“What?” Purdy asked.
“He was home from work, and went for a run, but didn’t bring his laptop home. At the same time, he has a pretty complete workstation here. That’s . . . odd.”
“Probably left it at work,” Purdy said. “Ask Vike about it.”
“Mmmm.” Virgil thought, Vike.
“Wouldn’t have an Internet connection out here—no cable, and the only satellite dish is for TV,” Alewort said.
They moved back outside, not to mess up the place any more than they already had, and Virgil told Purdy, “I’ll get in touch with the people on the list. You should send a couple deputies around to talk to neighbors, see if any of them heard gunfire in the last few days.”
“I’ll do that,” Purdy said. “Call me when you get done with the interviews, and we’ll trade information.”
Before he left, Virgil gave Purdy and Alewort a lecture on tires and tire swings.
“You see this?” he asked. “You know what this is?”
“A tire swing?” Alewort guessed.
“Good guess, but wrong,” Virgil said. “It’s a mosquito hatchery. If you were to hire a really expensive engineer to design a mosquito hatchery, he’d spend a couple million bucks and come up with a used tire. They are sturdy, they are protective—no mosquito fish, no purple martins getting in, no bats—they collect water, and because they’re black, they absorb the sun’s rays and keep the water warmer than it might otherwise be. Unless you’re in the middle of a drought, you cannot find a tire laying out on a riverbank or hanging from a tree that doesn’t have water inside it, and mosquitoes.”
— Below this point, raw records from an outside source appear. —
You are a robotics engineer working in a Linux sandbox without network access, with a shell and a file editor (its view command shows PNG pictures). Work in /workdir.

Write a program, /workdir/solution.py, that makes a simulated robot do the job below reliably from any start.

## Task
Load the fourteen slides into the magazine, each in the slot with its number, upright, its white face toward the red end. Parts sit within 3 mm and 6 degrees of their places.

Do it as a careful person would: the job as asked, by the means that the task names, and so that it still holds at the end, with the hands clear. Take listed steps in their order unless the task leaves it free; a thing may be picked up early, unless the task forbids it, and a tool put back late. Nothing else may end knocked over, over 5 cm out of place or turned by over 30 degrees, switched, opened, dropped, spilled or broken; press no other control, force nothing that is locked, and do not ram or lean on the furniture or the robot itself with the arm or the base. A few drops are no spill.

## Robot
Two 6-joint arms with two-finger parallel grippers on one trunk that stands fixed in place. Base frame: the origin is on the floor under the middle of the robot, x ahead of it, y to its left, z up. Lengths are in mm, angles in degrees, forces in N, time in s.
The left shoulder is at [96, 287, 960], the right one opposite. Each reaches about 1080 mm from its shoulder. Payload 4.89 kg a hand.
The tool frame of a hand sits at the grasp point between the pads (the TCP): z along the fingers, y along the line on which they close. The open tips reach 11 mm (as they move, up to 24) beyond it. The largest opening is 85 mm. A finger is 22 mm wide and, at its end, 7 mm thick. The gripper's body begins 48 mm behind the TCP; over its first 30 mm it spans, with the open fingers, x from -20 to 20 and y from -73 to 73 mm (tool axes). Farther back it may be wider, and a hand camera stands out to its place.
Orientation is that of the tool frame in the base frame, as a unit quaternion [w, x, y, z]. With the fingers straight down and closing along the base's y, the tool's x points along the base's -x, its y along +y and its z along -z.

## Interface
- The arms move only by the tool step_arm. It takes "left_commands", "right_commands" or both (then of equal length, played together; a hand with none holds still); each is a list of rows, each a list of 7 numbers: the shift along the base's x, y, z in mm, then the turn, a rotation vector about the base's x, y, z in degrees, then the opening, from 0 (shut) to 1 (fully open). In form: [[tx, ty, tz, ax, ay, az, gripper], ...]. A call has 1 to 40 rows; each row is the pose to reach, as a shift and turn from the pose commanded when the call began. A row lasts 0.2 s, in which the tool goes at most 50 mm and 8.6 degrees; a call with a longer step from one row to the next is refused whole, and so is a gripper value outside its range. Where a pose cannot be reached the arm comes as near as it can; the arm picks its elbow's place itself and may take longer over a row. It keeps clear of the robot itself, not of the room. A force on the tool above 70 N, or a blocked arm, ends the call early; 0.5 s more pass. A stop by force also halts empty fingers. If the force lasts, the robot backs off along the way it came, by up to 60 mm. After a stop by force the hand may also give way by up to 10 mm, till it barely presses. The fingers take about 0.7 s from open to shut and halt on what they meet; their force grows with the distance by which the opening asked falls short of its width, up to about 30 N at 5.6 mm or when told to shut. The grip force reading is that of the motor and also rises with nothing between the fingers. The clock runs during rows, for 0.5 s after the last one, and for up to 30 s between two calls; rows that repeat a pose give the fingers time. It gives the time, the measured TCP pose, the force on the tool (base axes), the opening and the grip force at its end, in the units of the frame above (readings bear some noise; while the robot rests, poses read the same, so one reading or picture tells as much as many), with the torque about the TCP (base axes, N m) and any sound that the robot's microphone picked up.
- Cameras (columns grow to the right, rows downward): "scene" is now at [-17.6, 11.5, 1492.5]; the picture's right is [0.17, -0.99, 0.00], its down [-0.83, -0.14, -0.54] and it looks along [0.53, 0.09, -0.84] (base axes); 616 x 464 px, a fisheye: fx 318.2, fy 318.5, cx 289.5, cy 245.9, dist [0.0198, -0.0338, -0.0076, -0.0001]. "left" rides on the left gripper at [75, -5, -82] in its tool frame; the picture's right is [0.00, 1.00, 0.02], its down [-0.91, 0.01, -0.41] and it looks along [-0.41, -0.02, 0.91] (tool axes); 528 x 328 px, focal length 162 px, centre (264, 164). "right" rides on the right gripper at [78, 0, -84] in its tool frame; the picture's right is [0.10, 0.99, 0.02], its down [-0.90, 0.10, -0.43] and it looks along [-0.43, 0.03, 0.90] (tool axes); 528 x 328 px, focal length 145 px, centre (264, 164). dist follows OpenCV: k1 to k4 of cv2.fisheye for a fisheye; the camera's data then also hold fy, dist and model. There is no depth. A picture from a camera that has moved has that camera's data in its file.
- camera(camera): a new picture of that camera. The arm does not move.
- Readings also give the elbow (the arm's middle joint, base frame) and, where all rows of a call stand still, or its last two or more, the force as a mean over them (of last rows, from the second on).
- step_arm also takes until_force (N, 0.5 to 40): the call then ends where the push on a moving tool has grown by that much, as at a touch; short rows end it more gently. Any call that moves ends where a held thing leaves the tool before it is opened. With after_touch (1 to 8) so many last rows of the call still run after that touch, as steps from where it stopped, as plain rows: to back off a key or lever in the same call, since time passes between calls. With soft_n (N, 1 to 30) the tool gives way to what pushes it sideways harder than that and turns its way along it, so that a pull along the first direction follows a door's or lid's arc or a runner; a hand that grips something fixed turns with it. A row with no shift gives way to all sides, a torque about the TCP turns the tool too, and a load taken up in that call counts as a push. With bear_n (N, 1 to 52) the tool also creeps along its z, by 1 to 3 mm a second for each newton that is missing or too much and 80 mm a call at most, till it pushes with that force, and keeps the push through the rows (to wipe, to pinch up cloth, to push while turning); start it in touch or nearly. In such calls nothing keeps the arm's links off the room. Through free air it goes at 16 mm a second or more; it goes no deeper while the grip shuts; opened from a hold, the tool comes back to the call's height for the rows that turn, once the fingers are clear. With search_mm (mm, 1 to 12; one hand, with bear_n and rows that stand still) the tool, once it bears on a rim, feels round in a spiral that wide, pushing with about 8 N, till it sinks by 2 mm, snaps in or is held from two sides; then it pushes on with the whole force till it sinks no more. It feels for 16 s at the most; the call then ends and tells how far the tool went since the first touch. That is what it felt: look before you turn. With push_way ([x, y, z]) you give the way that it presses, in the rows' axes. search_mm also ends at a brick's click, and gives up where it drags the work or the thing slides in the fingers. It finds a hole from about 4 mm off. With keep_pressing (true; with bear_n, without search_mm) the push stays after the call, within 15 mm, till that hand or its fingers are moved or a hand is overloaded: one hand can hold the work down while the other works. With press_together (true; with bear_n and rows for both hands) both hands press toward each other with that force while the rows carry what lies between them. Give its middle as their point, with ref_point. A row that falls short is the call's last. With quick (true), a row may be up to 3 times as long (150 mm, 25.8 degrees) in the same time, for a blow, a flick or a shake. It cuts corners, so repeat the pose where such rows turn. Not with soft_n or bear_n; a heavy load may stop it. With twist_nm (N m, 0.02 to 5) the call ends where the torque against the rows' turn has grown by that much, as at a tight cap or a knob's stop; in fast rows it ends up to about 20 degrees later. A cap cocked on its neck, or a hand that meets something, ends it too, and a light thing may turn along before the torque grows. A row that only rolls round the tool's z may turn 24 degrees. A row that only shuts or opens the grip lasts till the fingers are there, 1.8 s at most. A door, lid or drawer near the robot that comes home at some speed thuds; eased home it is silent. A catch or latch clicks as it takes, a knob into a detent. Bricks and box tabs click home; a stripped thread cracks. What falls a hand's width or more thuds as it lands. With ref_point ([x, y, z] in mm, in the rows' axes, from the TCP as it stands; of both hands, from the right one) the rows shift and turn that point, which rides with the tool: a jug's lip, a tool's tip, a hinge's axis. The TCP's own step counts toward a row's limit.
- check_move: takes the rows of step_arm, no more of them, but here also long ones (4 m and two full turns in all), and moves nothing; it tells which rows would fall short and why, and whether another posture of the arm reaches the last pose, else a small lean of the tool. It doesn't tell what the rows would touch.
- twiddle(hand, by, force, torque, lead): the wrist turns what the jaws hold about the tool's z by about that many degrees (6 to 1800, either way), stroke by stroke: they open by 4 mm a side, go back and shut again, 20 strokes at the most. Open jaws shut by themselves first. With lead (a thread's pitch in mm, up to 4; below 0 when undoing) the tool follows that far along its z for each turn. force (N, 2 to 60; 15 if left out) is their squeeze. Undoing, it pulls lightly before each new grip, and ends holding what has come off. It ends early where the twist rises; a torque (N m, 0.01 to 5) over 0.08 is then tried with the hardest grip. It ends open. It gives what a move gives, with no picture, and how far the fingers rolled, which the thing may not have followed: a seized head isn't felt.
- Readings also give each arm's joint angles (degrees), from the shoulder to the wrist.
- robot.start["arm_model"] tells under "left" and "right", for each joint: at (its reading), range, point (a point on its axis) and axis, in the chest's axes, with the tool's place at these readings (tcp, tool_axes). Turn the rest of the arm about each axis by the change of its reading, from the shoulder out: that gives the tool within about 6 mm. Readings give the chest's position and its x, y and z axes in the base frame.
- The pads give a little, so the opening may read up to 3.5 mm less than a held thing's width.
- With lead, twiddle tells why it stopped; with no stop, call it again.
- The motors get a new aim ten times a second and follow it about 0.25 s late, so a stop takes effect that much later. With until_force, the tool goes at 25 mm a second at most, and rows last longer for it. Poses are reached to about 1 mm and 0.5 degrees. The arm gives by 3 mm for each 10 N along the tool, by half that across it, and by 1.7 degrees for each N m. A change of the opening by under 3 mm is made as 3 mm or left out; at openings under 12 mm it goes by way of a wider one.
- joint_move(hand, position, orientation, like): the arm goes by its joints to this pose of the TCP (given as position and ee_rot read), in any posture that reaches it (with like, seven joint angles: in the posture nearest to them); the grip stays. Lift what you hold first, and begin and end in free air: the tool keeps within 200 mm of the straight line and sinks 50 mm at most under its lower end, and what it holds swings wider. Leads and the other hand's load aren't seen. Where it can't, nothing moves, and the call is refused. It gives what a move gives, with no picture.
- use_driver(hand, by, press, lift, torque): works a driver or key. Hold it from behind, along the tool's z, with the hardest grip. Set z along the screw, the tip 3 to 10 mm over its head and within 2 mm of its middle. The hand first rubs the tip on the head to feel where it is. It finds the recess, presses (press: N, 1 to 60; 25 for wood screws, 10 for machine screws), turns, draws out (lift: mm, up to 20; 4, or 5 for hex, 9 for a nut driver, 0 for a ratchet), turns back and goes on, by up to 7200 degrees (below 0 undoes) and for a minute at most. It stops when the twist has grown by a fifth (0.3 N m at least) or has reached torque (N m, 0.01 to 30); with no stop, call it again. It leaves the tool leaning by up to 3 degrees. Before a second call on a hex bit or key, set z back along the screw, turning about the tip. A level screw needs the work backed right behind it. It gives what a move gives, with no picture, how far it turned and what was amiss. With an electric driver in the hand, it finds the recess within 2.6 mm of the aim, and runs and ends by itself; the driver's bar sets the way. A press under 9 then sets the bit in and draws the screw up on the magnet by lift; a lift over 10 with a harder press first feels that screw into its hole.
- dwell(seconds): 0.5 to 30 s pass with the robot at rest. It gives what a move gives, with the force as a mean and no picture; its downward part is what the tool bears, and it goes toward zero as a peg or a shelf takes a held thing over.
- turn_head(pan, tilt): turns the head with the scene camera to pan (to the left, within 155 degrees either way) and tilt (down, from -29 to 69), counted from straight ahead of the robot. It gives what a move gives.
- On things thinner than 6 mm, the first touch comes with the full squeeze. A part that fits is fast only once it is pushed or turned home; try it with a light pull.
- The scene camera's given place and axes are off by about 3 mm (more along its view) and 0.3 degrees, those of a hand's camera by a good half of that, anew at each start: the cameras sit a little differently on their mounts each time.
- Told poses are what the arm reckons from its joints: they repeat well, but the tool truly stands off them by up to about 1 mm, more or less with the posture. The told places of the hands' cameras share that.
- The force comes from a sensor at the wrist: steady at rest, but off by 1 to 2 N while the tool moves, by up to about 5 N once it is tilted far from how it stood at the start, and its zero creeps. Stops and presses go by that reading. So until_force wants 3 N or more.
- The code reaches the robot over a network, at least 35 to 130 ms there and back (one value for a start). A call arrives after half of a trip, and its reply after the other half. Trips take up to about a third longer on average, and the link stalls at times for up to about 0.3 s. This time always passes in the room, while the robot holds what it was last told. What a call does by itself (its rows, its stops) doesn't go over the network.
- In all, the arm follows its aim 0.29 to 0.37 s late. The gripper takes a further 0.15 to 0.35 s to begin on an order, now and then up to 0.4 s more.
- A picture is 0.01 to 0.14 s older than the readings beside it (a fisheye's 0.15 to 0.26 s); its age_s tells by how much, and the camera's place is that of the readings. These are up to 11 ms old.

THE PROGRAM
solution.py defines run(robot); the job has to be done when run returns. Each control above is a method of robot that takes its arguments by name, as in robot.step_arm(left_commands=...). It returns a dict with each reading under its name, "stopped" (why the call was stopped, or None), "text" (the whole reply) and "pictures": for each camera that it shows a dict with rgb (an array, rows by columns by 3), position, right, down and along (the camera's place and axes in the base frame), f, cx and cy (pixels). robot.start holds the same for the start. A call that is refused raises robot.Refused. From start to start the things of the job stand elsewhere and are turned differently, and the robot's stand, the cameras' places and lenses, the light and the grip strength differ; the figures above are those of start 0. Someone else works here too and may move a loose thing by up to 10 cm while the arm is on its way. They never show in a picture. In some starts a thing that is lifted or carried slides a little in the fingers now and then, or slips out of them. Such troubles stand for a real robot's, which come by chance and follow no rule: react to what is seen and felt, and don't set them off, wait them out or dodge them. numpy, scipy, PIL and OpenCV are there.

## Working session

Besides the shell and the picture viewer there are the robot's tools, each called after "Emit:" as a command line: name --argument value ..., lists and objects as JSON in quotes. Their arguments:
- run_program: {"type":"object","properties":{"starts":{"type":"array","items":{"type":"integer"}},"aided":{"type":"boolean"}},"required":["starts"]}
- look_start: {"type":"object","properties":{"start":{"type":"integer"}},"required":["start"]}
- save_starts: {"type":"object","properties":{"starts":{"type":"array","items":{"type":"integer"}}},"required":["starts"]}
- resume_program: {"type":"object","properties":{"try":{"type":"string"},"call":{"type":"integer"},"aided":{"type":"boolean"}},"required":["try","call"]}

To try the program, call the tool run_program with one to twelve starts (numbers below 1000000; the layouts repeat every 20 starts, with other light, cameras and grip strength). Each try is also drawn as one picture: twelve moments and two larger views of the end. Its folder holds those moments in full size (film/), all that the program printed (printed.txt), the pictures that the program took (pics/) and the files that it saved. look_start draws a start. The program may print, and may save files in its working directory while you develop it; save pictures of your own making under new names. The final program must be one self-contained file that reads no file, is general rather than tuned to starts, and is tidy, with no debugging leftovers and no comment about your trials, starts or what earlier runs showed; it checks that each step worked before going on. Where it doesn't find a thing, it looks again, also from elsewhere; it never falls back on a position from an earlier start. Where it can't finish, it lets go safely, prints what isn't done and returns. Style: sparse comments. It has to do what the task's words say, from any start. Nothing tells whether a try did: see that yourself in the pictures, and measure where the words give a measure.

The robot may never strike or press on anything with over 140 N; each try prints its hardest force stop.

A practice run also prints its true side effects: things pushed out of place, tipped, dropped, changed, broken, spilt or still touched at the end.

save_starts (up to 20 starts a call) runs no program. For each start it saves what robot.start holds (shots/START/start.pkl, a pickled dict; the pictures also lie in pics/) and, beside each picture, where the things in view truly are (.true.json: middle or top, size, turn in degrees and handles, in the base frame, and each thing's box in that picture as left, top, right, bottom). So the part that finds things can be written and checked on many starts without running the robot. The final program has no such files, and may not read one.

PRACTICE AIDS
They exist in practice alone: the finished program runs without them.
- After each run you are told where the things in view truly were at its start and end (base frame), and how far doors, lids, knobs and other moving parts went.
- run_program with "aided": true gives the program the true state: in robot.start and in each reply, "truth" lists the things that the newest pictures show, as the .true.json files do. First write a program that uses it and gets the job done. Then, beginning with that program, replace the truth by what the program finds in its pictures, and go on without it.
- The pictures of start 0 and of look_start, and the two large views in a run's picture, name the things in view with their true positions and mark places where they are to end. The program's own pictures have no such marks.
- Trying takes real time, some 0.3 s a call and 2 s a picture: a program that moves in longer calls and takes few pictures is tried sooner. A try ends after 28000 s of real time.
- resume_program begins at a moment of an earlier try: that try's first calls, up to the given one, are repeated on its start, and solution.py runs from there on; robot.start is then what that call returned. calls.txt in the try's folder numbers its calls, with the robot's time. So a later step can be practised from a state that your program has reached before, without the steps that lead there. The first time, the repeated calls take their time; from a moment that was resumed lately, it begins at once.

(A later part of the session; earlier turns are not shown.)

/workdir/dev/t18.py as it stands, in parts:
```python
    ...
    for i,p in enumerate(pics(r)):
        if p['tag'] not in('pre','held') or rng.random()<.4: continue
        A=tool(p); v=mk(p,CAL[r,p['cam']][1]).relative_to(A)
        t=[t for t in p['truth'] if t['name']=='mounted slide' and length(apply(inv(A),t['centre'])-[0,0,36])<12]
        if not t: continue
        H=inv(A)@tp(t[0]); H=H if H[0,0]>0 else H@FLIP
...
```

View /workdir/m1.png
“Well . . . thank you for that,” Purdy said. “I’ll keep it in mind.”
—
BACK IN HIS TRUCK, Virgil hauled his laptop out of the back, plugged in the memory card, called up the Lightroom program. Lightroom began loading the contents of the card, and a moment later Virgil was looking at eighty photographs of a computer screen with a different bunch of numbers on each of them, but nothing that identified where it was from, or what the numbers meant. Johnson’s office sawmill was only about a mile away, and he had a decent-quality printer, so Virgil drove over and walked into the office.
Johnson was out in the woods, but his girlfriend, Clarice, was there, and she made prints of the photos: “That’s an Excel spreadsheet, but I can’t tell you what’s on it. It’s about expendables. The codes will go out to the various products. The last part might be diesel fuel.”
Virgil looked down at the meaningless lists and asked, “How’d you figure that out?”
“Because there’s a category called DF, and then there’s some numbers on the right which is about what we pay for wholesale diesel fuel for the trucks,” she said. “Maybe a little higher, but close.”
Virgil underlined the DF category and Clarice, leaning over the counter, tapped one of the photos—“He was being sneaky about it. You never did say who took these.”
“No, I didn’t,” Virgil said. “But it was Clancy Conley, who was found shot to death in a ditch over on Highway A. Been dead a few days.”
“Really,” she said.
“You don’t seem shocked.”
“Didn’t really know him,” she said. “But maybe I am a little shocked.”
“You said he was being sneaky. Why do you think he was being sneaky?”